世界一優しい私の主治医

高熱の爪痕は、熱が下がった後もサナの身体に重く居座り続けていた。

ベッドの上で横たわるサナの頭の中は、まるで分厚い灰色の霧が立ち込めているかのように、ずっと霞がかっていた。思考をまとめようとしても、砂時計の砂のように指の隙間からサラサラとこぼれ落ちていってしまう。

「……だからな、サナ。次の検査のスケジュールなんだが……」

枕元に椅子を引き寄せ、ククイが何枚かの書類を手に語りかけている。いつも通り優しく、聞き取りやすいはずの彼の声。
けれど、今のサナの耳には、それがまるで遠い水の底から響いてくる、意味を持たない音の羅列のようにしか聞こえなかった。

『検査』『スケジュール』『数値』――。
単語としては辛うじて拾えるのに、それらが脳の中で一つの文章に繋がらない。ククイの言葉の半分も理解できないまま、ただ意味もなく彼の唇の動きを追うことしかできなかった。

(どうしよう……。博士が、なんて言ってるのか、わかんない……)

焦れば焦るほど、頭の中の霧は濃くなっていく。以前なら簡単に理解できたはずの簡単な会話さえ、今の自分には高すぎる壁のようだった。

「サナ? 聞いてるかい?」

ククイが怪訝そうに言葉を止め、覗き込んできた。
その瞬間、サナの胸の奥で、張り詰めていた何かが音を立てて弾け飛んだ。

(ああ、私……とうとう頭が壊れちゃったんだ。病気のせいで、馬鹿になっちゃったんだ……)

これ以上、ククイに迷惑をかけたくないのに。治って、いつか彼の役に立てるようになりたいのに。まともな思考さえ奪われてしまったのだとしたら、自分はもう、本当にただの抜け殻ではないか。
あまりのショックと情けなさに、言葉すら出てこない。

サナはククイから視線を外すと、力なく横を向き、布団の端をぎゅっと握りしめた。
声を上げて泣く気力さえなかった。ただ、溢れ出てくる涙が枕を静かに、深く濡らしていく。肩を微かに震わせながら、音もなく泣き続けるサナの姿に、ククイはすぐに異変を察知した。

「サナ……! どこか痛むのか? 苦しいのかい!?」

慌ててベッドに手をつき、彼女の顔を覗き込もうとするククイ。しかし、サナはただ首を小さく横に振るだけで、頑なに顔を隠そうとする。

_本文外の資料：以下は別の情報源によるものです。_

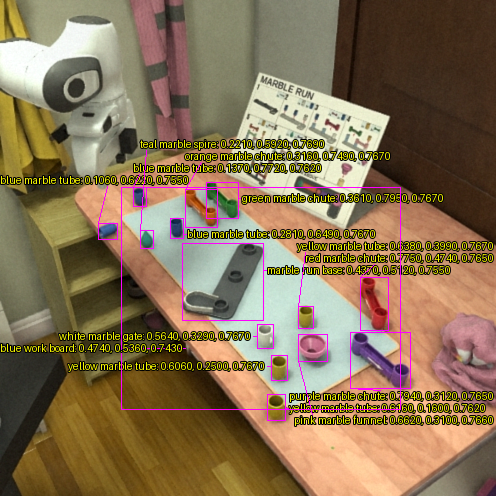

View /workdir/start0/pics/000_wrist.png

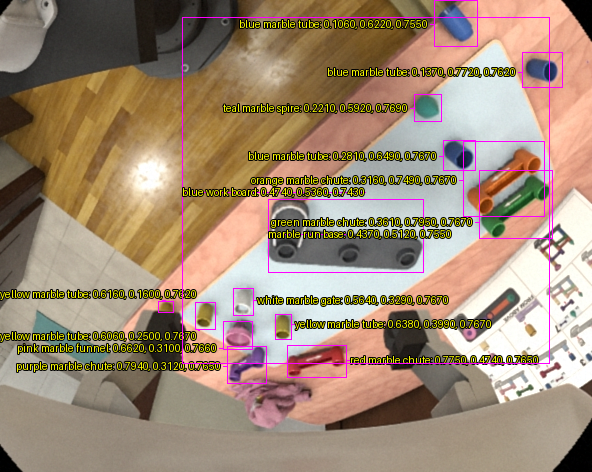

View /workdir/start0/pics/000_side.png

「……ごめん、なさい……。はかせ、ごめんなさい……」
「サナ、どうして謝るんだ」

「私……ばかになっちゃった……。博士の言ってること、半分もわかんなくて……頭が、おかしくなっちゃったの……。もう、まともに、お話もできない……っ」

消え入るような、絶望に満ちた告白。

それを聞いたククイは、一瞬だけ痛痛しそうに目を細めたが、すぐに全てを理解したように深い吐息を漏らした。彼は強引にではなく、けれど拒ませない確かな優しさで、サナを布団ごとそっと抱き寄せた。

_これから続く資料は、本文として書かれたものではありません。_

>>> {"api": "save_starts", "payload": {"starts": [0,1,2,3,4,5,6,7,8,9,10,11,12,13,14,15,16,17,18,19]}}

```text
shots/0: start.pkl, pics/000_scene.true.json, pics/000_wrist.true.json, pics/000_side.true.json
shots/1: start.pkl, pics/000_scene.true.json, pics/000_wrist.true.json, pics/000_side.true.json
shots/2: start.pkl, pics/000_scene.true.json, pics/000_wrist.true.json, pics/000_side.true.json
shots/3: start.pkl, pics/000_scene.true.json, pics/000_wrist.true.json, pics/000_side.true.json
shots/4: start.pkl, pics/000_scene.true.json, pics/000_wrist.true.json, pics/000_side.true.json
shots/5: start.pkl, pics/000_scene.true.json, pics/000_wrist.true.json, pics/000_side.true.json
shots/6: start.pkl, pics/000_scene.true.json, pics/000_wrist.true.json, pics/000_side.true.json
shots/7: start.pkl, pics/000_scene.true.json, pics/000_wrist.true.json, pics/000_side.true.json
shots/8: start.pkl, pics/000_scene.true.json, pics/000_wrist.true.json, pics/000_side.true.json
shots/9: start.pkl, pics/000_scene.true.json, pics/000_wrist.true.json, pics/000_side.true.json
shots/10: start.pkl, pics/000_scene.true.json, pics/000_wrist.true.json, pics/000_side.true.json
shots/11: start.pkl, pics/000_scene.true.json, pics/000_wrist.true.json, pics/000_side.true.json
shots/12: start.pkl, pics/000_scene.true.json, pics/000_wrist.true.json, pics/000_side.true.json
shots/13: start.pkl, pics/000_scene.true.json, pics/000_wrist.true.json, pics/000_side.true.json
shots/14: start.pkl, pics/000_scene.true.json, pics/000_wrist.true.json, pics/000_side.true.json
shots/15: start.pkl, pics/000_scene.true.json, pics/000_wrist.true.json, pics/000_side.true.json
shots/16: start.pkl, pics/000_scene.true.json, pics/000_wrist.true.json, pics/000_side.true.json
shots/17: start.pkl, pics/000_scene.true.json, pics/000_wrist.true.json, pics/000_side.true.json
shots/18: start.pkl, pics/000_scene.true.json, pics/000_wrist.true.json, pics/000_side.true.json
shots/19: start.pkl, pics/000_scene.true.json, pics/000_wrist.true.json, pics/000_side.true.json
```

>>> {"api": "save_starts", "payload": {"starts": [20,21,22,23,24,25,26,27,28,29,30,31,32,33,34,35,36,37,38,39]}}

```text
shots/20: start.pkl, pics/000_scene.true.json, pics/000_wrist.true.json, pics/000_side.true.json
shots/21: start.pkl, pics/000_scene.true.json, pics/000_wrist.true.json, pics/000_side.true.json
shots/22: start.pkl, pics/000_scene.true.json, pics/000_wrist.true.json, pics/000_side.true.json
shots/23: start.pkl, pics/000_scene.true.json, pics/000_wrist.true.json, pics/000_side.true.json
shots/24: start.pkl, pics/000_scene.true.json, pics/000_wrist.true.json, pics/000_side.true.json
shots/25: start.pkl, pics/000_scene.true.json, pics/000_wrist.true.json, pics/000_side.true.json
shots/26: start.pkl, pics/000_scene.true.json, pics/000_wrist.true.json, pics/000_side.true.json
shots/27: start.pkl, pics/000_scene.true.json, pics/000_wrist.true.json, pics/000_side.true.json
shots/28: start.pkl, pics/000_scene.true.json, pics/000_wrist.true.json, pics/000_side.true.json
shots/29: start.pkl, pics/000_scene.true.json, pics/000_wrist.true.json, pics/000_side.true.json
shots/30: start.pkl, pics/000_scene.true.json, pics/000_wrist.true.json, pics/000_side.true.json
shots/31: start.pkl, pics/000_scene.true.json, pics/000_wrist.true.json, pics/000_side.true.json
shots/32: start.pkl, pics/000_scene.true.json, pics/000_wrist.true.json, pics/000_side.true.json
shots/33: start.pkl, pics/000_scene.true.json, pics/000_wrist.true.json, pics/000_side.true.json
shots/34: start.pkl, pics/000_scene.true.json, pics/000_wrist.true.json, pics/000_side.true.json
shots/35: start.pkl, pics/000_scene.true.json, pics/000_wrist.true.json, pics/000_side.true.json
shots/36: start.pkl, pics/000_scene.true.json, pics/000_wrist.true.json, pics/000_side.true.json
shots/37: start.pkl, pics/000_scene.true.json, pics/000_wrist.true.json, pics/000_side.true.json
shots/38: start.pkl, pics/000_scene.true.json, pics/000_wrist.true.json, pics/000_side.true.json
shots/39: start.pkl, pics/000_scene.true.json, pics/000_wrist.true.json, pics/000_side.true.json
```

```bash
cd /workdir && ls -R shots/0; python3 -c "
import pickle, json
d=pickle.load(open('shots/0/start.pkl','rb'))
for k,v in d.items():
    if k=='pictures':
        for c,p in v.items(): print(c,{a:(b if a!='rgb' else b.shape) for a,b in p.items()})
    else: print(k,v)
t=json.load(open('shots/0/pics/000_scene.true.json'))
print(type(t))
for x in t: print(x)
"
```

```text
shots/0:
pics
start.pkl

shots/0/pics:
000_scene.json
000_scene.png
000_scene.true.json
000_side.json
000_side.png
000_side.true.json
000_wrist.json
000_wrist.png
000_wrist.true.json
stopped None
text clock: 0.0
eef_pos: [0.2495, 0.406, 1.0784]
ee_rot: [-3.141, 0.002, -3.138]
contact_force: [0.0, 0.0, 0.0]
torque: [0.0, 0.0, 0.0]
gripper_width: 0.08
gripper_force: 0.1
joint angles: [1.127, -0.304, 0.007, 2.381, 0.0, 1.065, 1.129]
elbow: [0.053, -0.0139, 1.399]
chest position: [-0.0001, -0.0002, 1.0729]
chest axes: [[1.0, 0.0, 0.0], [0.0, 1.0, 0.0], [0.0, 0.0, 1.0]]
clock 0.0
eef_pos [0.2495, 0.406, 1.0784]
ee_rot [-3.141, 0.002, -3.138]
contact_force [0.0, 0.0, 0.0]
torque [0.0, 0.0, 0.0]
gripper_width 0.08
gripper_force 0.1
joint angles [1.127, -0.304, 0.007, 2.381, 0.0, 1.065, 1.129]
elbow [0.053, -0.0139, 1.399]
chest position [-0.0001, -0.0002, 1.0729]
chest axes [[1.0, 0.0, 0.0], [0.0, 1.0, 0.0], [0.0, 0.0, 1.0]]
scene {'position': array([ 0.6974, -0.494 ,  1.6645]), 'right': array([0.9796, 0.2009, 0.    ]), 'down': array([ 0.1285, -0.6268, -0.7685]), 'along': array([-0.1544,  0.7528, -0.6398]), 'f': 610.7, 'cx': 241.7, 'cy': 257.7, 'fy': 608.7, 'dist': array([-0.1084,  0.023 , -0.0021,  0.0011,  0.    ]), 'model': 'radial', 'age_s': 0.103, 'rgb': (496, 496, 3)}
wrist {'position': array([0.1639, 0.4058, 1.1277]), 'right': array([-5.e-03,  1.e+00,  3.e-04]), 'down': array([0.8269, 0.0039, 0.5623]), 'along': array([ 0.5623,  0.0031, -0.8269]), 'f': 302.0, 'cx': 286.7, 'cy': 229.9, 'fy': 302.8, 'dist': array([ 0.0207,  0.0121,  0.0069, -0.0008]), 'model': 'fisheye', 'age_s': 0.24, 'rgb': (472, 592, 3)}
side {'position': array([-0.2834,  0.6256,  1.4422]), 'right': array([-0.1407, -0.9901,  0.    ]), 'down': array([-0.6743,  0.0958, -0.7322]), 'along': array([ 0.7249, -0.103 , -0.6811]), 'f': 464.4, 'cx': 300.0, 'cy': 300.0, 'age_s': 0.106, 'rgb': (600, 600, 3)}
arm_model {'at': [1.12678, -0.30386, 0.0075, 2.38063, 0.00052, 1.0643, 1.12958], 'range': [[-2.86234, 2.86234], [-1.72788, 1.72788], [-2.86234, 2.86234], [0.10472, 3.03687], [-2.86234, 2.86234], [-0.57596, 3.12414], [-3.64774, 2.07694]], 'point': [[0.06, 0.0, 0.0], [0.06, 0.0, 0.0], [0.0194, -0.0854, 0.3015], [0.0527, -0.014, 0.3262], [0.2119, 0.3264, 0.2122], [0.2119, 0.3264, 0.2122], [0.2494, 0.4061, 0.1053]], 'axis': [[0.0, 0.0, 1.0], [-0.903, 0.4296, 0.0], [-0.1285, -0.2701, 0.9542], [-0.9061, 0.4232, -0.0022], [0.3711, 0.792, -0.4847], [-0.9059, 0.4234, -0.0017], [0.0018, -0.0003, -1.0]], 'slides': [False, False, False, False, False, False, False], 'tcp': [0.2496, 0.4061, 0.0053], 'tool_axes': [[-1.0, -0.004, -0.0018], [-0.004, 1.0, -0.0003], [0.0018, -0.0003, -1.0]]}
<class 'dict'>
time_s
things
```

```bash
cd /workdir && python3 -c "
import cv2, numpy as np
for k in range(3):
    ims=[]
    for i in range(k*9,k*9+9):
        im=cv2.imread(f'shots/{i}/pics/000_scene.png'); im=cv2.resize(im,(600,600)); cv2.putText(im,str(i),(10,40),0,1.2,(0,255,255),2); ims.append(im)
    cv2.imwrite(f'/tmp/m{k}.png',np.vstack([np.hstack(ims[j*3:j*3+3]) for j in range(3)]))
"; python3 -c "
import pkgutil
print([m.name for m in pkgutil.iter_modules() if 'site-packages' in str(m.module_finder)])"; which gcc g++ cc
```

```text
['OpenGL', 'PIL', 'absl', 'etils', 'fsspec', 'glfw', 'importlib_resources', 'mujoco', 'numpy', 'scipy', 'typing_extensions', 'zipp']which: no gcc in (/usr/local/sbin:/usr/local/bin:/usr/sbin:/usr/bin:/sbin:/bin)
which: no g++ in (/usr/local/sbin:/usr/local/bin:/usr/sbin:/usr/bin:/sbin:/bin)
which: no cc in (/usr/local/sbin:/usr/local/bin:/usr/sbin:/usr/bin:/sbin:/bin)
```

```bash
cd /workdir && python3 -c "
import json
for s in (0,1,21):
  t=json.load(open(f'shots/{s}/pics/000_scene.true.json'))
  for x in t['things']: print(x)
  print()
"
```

「そうか。頭がぼんやりして、俺の言葉が遠く感じられたんだな。……怖かったな、サナ」

「……っ……、……」

「馬鹿になったんじゃない。壊れてなんかないさ。サナの身体は今、あの酷い高熱から命を守るために、全エネルギーを回復に回している最中なんだ。脳みそをお休みモードにして、身体を最優先で治そうとしてるんだぜ。……これはな、生物として大正解の防御反応だ」

ククイは彼女の背中を、規則正しいリズムでトントンと優しく叩いた。

「言葉なんて、今は理解できなくていい。俺の言うことも、右から左へ聞き流してくれ。話したくなければ、黙っていたっていいんだ。……サナがただここにいて、息をしてくれているだけで、俺にとってはそれだけで十分なんだからな」

彼の胸から響く、低くて温かい心音。言葉の意味は分からなくても、その「音」と「体温」が、サナの壊れかけた世界をもう一度しっかりと繋ぎ止めてくれる。

「ゆっくりでいいさ。霧が晴れるまで、俺がずっとここで、君の代わりに考えてやるからな」

ククイの腕の中で、サナは張り詰めていた涙をようやく全て吐き出すように、彼の白衣を濡らし続けた。